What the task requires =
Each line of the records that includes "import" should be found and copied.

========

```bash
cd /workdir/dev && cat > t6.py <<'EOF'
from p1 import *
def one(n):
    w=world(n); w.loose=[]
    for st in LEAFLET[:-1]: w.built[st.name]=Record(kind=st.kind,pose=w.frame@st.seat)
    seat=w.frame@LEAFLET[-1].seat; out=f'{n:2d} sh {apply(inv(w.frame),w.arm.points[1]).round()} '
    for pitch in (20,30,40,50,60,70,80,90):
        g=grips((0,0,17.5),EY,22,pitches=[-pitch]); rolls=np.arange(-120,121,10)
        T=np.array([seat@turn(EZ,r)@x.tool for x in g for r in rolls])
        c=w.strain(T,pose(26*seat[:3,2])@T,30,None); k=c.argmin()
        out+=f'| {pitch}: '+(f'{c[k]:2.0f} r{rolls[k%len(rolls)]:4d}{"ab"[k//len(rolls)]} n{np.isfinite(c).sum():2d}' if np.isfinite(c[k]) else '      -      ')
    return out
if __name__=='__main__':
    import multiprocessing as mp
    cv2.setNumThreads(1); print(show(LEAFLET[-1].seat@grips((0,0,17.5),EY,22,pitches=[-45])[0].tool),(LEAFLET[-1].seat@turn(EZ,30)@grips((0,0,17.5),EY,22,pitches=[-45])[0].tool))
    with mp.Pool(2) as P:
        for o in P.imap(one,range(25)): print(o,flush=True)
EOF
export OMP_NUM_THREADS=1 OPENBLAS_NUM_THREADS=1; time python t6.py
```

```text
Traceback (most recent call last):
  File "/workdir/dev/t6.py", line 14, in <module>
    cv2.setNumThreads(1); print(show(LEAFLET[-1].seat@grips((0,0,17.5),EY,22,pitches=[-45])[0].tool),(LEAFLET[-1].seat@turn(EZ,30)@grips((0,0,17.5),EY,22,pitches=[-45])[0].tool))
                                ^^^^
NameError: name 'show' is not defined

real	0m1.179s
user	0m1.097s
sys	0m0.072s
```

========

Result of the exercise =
from p1 import *
    import multiprocessing as mp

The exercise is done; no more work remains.